I'm not saying this is right for everyone----just me. I have worried too many yrs about getting cancer that I couldn't worry after a lumpectomy about it re-curring. After the mx was done and the pathology report came back, I had 2 more spots of DCIS in the same breast that didn't show up on the mammogram! The 'healthy' breast was ok. I am scheduled for my nipple construction on March 31, which will be my anniversary of my surgery. Since that 'major' surgery, I've had one revision, which wasn't bad at all. Had it on Thurs and went back to work on Monday. After the nipple, I'll have my 2 tattoos and will be finished. All of this should have already been completed, but I've never been in a hurry and have taken my time with each step.

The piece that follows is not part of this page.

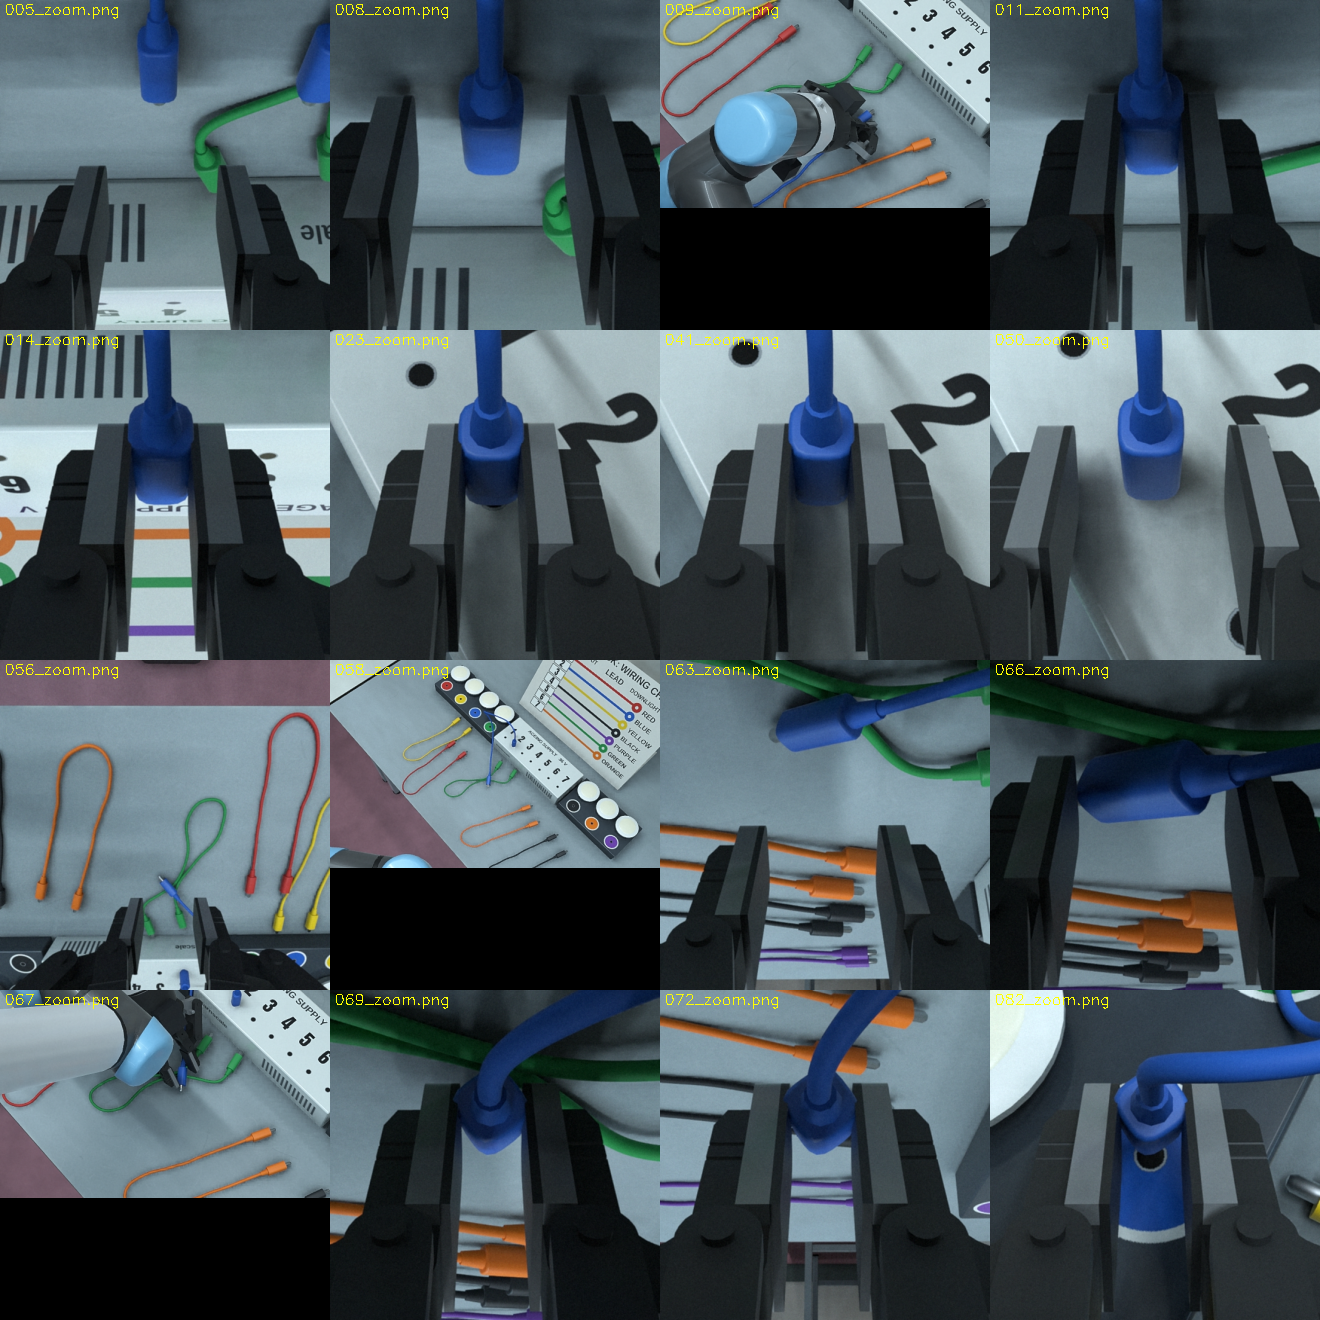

I remember the day I called the doc's office and he wouldn't give me my results over the phone. I knew then what was coming. When I got the news the next day, I cried and it continued for weeks. After surgery, while still in hospital, I was in no pain, but all of a sudden started crying uncontrollably. Hubby thought I was in pain, daughter didn't know what to think and neither did I. They thought I needed pain meds, but I told them I didn't know why I was crying.. The nurse came in and told everyone to leave me alone and let me cry...it was allowed and expected... After coming home, I cried a lot... The crying spells got less and less each week.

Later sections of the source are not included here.